Third branch. First two die rolls are anything but 6. Third roll is 6. (5/6)^2 = 25/36.

Fourth branch. No sixes. 5^3=125 ways for this to happen.

Sums: (25*3)/(36*3 + 125) = 125/233 = 0.5364... = 53.64%

Let me know if I fucked up, but I'll be proud I didn't fuck up as hard as some of you.

>53.64%

That is definitely not it.

WHERE ARE THE PHYSICISTS FOR FUCKS SAKE. NSF GRANT FOR 10 BUCKS TO BUY A SIX SIDED DIE !!!!

On second thought there are still 216 possible outcomes. 125/216 =57.87%? I dunno mayonnaise.

well theres 5 outcomes on a die plus 6 is the one you want

so 6/11 is 54.5%

I mean I could make a spreadsheet of the 216 outcomes and figure out analytically who is wrong and why, but I am le tired and organizing 216 rows doesn't sound particularly fun. $1000 grant?

You are thinking it all wrong.

Here is an intuitive way of doing this:

First, consider the set X = {1,2,3,4,5}. Really simple set.

Now you want all the row vectors of the form (6,a,b) and (a,6,b) and (a,b,6) where a and b are elements of X.

How many of such row vectors exist?. Well, as 6 is a fixed, we want all of the possible configurations of (a,b)

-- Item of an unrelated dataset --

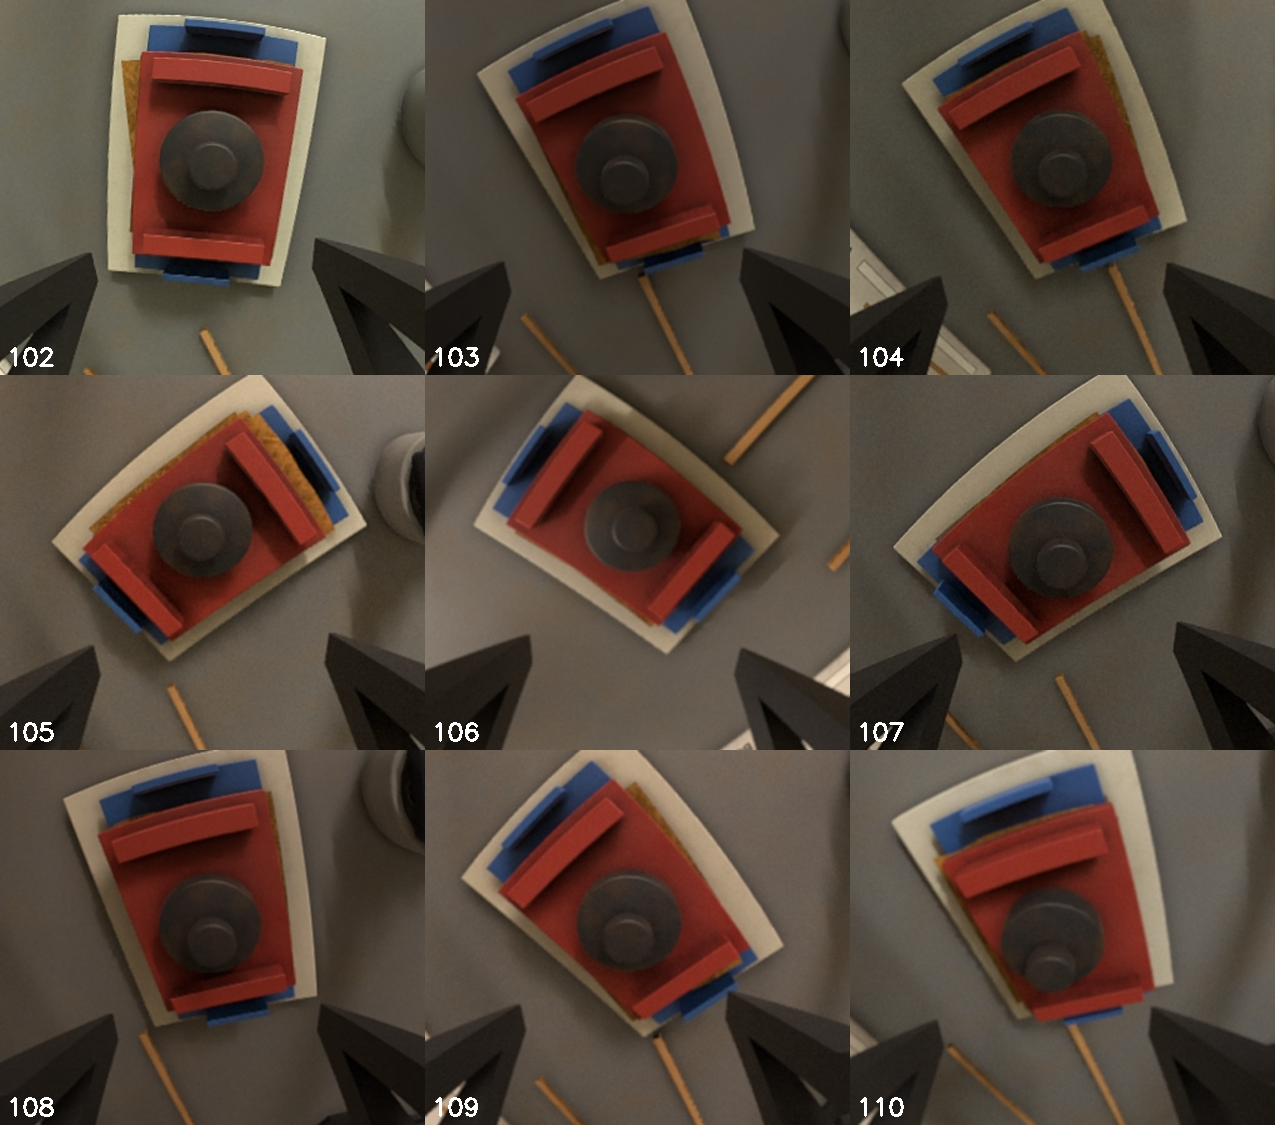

We can easily get this by calculating the number elements in the cartesian product of X, which is 25 (5 times 5)

But as we have 3 different configurations of these we multiply 25 times 3 = 75.

And to get out final probability we divide by total possible configurations of rolling 3 dices (216)

75/216

which is what other people have been getting using the traditional methods.

it always astounds me how sure people who have no fucking clue can be about themselves.

>Pretty neat. +0.01 is not bad at all, good job programmers.
You know what variance is right? You need to consider the number of trials (10000 in this image) for the the error to mean anything at all.

assume the dice are numbered
number of total possible dice rolls: 6^3
number of total possible dice rolls with one 6: 3C1* 5^2
probability is 75/216, near 33%

>You know what variance is right? You need to consider the number of trials (10000 in this image) for the the error to mean anything at all.
GOOD JOB PROGRAMMERS

Anyways, do it with a billion then.

Fuck my ass, I feel dumb for how simple that is. Thanks for the best condensed explanation.